Si aucun accord ne peut être trouvé avant le Conseil 'Ecofin', la révision de la liste pourrait intervenir par procédure écrite plus tard, mais impérativement en février, a estimé une source européenne vendredi 12 février.
FATCA. Comme annoncé, la loi américaine ‘FATCA’ (US Foreign Tax Compliance Act), sera également abordée en point ‘divers’, à la demande du ministre néerlandais (EUROPE 12655/31).

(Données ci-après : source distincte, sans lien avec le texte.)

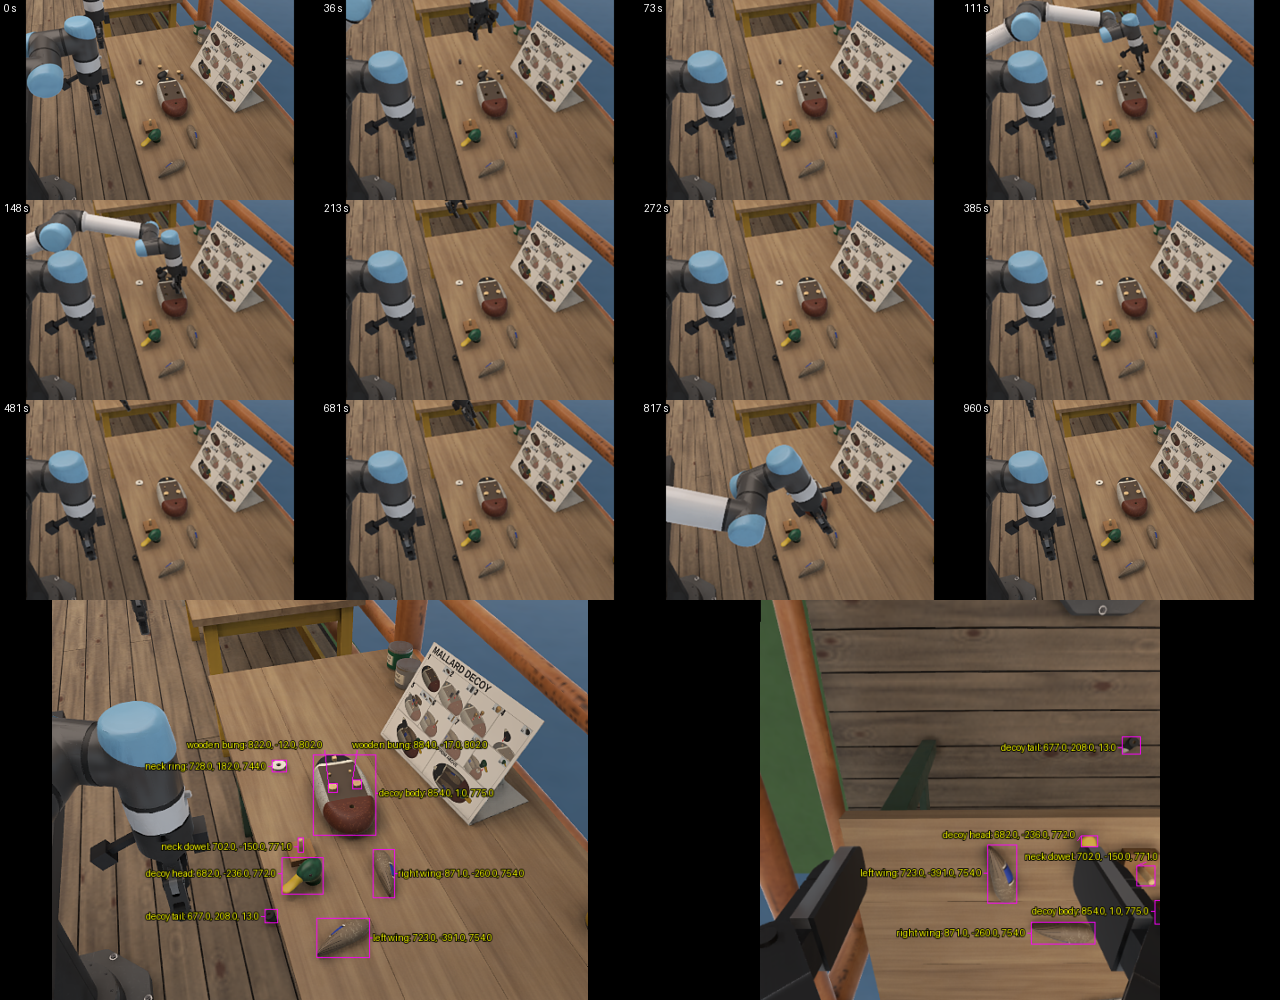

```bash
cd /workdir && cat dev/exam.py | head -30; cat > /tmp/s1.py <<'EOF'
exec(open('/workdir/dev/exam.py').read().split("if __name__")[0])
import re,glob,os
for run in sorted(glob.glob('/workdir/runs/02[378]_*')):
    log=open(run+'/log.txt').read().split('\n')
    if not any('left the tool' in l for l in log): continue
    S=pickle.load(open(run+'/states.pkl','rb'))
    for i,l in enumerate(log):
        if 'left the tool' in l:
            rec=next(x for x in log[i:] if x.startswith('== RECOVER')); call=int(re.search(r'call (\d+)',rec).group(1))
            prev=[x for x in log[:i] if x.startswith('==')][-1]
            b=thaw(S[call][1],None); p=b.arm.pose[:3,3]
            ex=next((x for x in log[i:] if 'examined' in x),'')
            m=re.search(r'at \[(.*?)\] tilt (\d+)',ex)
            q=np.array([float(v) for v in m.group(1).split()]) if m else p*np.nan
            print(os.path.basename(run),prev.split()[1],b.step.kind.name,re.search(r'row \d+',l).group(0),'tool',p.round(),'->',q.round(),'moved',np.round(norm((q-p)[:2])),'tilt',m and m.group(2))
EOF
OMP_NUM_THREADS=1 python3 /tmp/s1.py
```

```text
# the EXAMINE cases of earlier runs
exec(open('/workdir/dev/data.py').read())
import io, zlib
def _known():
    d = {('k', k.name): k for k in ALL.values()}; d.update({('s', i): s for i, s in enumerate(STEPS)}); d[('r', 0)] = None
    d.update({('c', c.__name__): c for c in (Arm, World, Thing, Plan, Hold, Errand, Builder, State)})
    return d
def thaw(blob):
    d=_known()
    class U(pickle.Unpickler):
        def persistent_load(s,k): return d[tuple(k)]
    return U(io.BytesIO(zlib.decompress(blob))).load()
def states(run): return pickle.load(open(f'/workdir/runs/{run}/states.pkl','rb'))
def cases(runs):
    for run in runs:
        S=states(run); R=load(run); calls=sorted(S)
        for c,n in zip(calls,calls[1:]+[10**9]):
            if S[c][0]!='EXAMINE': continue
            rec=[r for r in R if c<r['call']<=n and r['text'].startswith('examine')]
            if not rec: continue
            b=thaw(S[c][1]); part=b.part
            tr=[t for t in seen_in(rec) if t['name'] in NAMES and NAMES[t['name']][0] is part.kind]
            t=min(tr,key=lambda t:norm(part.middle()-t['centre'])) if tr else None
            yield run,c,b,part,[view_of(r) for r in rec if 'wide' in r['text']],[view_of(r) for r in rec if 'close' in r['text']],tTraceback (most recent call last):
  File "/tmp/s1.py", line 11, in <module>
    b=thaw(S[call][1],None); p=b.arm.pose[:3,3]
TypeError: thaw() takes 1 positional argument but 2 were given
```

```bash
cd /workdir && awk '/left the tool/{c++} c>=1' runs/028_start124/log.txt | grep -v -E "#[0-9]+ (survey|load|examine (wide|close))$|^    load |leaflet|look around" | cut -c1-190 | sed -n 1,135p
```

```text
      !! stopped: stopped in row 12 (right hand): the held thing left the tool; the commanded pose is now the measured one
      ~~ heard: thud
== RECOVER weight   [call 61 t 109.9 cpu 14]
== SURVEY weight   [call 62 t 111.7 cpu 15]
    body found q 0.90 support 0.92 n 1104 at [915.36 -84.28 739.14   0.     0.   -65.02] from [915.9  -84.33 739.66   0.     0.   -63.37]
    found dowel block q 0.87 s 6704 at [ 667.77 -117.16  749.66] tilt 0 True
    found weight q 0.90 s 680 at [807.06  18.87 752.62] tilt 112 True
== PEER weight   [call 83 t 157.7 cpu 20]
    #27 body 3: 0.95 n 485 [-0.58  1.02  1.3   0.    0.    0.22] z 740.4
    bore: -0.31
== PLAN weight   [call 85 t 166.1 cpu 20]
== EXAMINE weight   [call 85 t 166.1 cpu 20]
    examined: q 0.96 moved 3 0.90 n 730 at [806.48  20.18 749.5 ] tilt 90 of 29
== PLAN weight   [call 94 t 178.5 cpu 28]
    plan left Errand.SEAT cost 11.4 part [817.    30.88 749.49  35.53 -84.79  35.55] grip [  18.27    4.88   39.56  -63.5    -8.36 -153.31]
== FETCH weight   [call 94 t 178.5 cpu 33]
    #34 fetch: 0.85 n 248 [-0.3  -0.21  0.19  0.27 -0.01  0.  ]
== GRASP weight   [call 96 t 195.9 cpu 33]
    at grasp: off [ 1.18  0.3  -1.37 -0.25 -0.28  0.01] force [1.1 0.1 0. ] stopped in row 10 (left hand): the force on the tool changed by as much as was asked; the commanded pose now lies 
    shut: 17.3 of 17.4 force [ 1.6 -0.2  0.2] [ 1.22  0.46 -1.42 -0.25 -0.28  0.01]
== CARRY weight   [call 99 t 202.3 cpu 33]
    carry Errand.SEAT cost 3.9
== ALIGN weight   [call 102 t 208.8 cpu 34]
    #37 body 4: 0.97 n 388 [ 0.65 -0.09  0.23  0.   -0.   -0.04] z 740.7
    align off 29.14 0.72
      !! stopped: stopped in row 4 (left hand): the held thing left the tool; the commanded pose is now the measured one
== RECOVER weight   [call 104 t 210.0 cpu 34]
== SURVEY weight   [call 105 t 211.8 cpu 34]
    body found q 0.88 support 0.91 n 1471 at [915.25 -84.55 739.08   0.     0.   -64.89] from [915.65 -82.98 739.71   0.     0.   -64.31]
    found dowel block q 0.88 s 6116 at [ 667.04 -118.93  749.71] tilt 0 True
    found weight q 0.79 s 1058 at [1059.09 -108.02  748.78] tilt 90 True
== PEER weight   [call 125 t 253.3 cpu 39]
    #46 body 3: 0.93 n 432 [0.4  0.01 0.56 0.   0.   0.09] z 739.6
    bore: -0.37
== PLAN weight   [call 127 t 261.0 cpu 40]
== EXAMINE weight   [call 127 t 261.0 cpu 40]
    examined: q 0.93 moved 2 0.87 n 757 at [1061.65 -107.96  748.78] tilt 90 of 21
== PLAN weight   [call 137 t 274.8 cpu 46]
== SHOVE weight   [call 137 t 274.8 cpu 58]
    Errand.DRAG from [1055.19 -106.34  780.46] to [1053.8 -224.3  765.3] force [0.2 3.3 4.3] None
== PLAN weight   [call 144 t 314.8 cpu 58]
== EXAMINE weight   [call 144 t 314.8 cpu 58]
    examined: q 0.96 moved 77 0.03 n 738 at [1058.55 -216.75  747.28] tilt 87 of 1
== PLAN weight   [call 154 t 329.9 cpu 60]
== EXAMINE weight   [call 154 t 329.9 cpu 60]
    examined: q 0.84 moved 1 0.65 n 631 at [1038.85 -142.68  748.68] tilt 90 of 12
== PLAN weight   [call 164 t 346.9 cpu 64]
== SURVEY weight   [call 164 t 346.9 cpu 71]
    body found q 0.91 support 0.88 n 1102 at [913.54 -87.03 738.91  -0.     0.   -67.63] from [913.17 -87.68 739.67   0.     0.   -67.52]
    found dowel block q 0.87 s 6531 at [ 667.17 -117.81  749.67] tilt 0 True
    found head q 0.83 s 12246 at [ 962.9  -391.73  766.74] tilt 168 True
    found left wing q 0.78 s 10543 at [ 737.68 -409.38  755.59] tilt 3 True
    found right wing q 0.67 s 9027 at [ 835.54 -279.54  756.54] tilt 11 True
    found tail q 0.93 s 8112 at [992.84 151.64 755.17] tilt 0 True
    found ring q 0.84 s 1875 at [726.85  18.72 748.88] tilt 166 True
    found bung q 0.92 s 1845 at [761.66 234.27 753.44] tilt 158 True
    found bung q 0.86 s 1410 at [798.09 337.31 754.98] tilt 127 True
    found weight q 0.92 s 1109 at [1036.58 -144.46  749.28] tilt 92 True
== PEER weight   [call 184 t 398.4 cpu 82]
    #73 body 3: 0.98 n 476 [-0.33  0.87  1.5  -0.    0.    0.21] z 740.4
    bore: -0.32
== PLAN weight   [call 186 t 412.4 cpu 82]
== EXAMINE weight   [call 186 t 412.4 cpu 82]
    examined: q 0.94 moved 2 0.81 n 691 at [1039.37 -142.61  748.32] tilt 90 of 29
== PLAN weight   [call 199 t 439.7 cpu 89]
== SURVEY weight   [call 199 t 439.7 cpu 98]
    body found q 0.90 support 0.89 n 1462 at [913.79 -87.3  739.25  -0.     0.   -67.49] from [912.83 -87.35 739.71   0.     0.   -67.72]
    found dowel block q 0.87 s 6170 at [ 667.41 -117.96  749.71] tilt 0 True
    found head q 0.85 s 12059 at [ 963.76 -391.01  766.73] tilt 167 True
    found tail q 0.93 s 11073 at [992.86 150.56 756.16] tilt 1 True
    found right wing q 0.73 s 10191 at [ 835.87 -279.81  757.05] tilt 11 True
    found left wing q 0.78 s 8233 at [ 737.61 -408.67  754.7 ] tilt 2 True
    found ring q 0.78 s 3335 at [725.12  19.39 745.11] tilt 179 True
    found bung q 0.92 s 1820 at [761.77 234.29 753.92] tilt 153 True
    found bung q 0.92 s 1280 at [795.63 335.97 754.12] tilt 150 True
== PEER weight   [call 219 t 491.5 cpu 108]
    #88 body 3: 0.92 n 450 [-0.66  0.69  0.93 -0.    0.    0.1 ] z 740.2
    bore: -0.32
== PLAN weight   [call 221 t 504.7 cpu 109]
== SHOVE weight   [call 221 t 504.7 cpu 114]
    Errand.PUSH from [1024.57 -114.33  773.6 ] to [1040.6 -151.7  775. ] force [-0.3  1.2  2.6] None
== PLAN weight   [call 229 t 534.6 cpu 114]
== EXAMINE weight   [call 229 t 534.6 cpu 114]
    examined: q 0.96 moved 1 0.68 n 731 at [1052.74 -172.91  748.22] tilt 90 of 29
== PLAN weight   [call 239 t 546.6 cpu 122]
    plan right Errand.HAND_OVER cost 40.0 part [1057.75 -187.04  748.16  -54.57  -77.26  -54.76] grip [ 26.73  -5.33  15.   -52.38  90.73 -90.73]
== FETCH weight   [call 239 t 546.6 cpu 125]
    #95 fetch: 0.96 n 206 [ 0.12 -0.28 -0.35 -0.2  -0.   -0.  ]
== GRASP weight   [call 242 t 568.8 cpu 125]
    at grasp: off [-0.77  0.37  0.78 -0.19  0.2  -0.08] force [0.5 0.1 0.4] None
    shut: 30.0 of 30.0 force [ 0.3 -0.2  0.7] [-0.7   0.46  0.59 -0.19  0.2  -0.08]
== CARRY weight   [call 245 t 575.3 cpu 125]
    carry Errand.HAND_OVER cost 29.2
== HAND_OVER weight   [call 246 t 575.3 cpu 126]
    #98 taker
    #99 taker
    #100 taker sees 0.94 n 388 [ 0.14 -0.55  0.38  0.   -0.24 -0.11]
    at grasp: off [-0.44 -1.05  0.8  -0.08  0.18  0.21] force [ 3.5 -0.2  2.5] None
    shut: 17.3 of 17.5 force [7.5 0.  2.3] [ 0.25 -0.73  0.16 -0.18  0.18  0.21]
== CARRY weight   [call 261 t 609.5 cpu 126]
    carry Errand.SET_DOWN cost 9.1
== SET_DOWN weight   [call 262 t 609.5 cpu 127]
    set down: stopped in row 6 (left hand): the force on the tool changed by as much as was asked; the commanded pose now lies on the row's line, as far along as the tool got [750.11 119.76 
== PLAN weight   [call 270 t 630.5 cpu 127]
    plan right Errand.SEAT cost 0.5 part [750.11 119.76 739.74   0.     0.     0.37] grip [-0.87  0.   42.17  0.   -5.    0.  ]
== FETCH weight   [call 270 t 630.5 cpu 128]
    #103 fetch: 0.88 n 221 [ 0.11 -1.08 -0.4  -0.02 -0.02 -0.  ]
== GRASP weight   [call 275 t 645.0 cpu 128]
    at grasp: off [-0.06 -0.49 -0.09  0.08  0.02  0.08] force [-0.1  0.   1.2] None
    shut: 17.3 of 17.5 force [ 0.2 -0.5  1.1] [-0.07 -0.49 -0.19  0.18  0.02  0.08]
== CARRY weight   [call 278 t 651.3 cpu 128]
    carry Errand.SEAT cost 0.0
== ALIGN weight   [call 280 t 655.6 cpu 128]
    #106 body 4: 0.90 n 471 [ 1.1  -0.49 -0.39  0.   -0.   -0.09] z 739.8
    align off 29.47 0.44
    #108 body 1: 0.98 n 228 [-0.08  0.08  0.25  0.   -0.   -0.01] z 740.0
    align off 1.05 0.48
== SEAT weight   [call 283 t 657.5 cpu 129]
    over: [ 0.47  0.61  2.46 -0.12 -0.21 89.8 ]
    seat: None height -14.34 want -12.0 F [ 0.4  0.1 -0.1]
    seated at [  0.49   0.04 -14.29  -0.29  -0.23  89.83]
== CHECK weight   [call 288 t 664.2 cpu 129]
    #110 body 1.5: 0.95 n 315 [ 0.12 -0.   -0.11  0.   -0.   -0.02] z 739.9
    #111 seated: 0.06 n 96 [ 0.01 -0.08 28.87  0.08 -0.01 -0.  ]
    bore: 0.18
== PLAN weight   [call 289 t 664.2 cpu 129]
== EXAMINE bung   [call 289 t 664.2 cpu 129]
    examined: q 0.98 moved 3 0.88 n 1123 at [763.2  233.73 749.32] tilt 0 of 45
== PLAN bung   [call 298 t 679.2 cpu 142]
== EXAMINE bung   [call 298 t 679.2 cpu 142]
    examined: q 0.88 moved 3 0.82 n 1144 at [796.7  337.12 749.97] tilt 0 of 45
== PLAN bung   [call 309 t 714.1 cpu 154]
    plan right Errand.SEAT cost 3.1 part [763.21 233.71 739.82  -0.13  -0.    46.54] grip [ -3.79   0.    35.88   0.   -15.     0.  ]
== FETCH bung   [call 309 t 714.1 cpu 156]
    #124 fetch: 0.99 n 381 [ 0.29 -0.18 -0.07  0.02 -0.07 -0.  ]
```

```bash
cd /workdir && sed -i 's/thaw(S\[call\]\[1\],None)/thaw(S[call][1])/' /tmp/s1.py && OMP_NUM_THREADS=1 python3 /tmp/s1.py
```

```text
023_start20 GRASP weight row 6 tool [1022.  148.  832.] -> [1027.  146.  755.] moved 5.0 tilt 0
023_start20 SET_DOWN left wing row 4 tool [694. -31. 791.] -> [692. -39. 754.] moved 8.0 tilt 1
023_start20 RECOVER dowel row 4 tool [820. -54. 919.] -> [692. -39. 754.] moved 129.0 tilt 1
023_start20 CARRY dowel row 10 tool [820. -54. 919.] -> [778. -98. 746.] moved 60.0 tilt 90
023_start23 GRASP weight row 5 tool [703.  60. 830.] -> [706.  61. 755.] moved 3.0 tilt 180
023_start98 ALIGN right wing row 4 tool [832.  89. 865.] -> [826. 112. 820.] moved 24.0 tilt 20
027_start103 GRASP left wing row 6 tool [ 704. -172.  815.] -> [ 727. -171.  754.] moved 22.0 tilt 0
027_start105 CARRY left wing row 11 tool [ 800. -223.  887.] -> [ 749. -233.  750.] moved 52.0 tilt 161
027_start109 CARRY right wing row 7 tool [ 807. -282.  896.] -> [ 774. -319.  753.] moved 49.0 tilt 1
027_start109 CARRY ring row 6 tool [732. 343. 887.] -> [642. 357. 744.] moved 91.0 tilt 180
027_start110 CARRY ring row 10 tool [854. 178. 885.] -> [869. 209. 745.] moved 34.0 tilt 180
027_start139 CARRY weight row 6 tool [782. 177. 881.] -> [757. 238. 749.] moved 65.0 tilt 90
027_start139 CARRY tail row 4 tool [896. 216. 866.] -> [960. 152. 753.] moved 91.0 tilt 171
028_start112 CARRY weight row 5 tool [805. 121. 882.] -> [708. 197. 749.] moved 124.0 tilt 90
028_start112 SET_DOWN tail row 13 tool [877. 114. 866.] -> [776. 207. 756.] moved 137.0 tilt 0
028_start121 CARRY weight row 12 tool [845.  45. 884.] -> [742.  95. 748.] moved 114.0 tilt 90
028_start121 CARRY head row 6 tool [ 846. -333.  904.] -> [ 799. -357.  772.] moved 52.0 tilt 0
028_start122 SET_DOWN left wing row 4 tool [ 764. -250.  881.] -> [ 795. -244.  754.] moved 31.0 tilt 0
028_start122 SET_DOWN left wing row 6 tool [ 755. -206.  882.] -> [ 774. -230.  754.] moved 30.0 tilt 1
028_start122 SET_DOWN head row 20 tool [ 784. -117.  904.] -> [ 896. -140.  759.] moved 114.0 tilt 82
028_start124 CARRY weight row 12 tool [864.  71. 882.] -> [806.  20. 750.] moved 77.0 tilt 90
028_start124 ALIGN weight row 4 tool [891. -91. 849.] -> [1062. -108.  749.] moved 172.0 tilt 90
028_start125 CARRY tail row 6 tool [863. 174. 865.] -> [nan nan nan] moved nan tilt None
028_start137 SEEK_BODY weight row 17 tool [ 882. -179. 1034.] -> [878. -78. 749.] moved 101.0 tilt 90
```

Selon une note néerlandaise préparée en vue de la réunion et obtenue par EUROPE, le pays souhaite en effet attirer l'attention sur deux questions. La première concerne l'absence de réciprocité dans l'échange d'informations entre les États membres de l'UE et les États-Unis. La seconde porte sur les obligations fiscales et bancaires qui pèsent sur les résidents de l’UE ayant une double nationalité, appelés les « Américains accidentels ».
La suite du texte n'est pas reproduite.